Post Race and lessons learnt 

Well 2 weeks post race I find myself in a familiar position, recovering from an injury and being unable to run. I have researched why I could be having trouble with my ankles and have invested in a wobble board in an attempt to both rehab my injured ankle but also to strengthen all the muscles around both ankles to prevent future injury. The wobble board is quite good fun and I can feel that the excercises that I am doing are working the ankle although only time will tell if it will prevent injuries in future races. In terms of the race itself I felt really good and really strong despite my reduced mileage during training. The lack of 20+ mile runs simply did not inhibit my ability to complete what was a pretty brutal marathon course. This is something I will use again as I prepare for marathon distances in the future although I think it would be foolish to believe I could do this for ultra distances too and the last place I want to realise I am undertrained is half way round the Hardmoors 60. The biggest lesson was however not to alter the things that have worked through your training. Why oh why did I not start Coniston wearing both braces? It is a decision that I have paid a huge price for and that could potentially put me out of both the upcoming Northumberland Trail Marathon and Hardmoors too. Thanx to Alistair for some great company both on race day but also chillin in the YHA the night before. Arriving the day before a race is definitely something I recommend, it was great to get focussed, to be able to talk running rather than get dragged round the shops while pretend I was not focusing on my race and just get into "the zone".

Saturday 7 July 2012

Running with the pack ... ...

In spite of several promises to myself I just hadn't found the time and or discipline to learn the basics of navigation. As a result of my indiscipline I was again running with the pack ... ...

The pack this time was a solitary runner, we were on the North Yorks Moors in January perhaps a little further than half way round the 'Frostbite 50'.  I had sometime ago lost my place on the route map.

I was relying on the runner next to me to navigate he appeared a little annoyed by this. I had asked if it was OK to run together getting a disgruntled nod and grunt in return.  Whilst nodding and grunting the runners eyes conducted a quick survey in search of my route instructions and map,since I had long ago consigned these to my pocket, his search yielded zilch and confirmed his suspicions, I could almost see the internal dialogue as a speech bubble above his head 'aye right, run together you lazy mapless b@stard'.

My appraisal by return showed this runner to be the personification of organisation and responsibility map and instructions to the fore, thumbs marking both our map position and the relevant section of the route commentary.

It didn't take a degree in body language to decode the withering nod and dismissive grunt as a 'feck off and do your own navigating pal'. Over the next few miles my unwilling navigator did his best to shake me off alternating sections of running at a blistering pace with passages jogged at a near crawl, finally resorting to a need for a 'natural break' to force me on on my way.
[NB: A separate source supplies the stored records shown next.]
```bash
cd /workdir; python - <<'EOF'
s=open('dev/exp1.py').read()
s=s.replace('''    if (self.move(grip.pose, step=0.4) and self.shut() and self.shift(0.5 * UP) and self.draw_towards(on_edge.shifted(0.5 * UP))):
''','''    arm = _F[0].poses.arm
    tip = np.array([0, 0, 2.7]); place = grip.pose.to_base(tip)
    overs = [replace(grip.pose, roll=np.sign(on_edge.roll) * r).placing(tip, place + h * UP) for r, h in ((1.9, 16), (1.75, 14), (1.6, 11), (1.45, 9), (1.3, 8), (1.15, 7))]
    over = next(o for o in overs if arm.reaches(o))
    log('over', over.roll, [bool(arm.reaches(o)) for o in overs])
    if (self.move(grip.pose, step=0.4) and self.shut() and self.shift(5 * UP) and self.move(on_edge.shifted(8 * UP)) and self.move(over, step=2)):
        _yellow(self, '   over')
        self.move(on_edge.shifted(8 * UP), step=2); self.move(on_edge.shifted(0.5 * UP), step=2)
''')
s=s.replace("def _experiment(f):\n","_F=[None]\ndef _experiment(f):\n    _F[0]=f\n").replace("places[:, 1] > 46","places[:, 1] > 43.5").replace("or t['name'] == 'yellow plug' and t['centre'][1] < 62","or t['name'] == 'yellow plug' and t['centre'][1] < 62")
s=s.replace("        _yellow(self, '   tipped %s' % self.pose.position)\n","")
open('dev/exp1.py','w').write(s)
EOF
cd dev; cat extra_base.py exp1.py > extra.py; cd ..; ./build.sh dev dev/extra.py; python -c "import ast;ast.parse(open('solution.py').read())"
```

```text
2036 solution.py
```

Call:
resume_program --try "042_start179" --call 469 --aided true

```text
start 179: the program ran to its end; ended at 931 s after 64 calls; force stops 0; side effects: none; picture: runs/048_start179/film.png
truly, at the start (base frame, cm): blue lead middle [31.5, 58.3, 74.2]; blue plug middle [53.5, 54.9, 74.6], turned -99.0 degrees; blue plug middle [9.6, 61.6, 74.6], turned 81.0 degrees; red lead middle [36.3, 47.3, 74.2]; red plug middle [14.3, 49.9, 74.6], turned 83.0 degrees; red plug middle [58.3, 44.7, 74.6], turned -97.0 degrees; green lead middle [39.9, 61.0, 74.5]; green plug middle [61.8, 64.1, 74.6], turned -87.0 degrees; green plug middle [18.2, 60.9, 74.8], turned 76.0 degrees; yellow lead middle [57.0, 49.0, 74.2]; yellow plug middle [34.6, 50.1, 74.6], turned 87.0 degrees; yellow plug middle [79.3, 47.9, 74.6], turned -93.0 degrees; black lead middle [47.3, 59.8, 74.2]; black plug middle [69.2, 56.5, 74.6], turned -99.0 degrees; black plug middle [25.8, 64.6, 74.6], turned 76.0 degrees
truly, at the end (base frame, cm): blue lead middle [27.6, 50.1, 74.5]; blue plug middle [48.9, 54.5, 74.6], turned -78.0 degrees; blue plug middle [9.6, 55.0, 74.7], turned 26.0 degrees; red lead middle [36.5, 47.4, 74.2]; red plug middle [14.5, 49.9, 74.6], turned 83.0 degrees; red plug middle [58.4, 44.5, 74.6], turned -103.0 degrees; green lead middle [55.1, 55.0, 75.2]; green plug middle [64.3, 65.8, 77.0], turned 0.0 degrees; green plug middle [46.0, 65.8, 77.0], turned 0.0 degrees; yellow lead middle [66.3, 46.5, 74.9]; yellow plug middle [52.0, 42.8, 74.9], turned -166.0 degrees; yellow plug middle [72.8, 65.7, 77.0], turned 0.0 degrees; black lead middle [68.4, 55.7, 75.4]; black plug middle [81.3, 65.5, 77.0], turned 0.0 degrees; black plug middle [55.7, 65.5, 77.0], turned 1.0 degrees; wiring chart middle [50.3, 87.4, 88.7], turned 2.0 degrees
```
Shamelessly rather than risk getting lost I mirrored both his pace and need for a 'natural break'. When he stopped for his second 'natural break' in so many miles I decided it was time to man up and press on alone. Some anixious miles followed until I caught up with a group of soldiers who were very happy to lead and to whom the navigation was no challenge at all.

It's not that I am lazy I had read and reread the route instructions, had with me the OS map and compass but just couldn't put this together to place myself and track the route. With the shame of my totally unnecessary 'natural break' fresh in my mind I redoubled my resolve to be more self sufficient out on runs.

A search of the web yielded very little beyond advice to join local walking clubs adverts for outdoor pursuits weekends and links to orienteering clubs. I was therefore delighted to discover a new website , I exchanged a couple of emails with Dave Taylor, we agreed a very reasonable fee and set up a days one on one fell running and navigation training.

I met Dave in a cafe in Hathersage in the Peak District we discussed what I wanted from the day over a coffee and headed out on a run.

The weather was filthy but somehow this added to the day giving it a real gritty fell running ambiance.

Thankfully Dave let me dictate pace or perhaps lack of it. Dave provided a map and compass and set about the task of demystifying navigation for me.

Where I had perhaps expected to and had been anxious about wrestling with terms and techniques like taking a bearing, finding true North etc We instead focused on practical guidance; looking up at the landscape and down at the map and marrying the two together.

Setting off moving we put this to use thinking about what we expected to see as we followed the route, how long it should take us to reach certain points and before I knew it Dave had me leading us along the route. I can't overstate how satisfying this felt. I missed a few turns but with Dave's coaching got us back on track.  A gem of a tip was to change my Garmin settings from Miles and Feet to Kilometres and Metres to match the grids and altitude markings on the map.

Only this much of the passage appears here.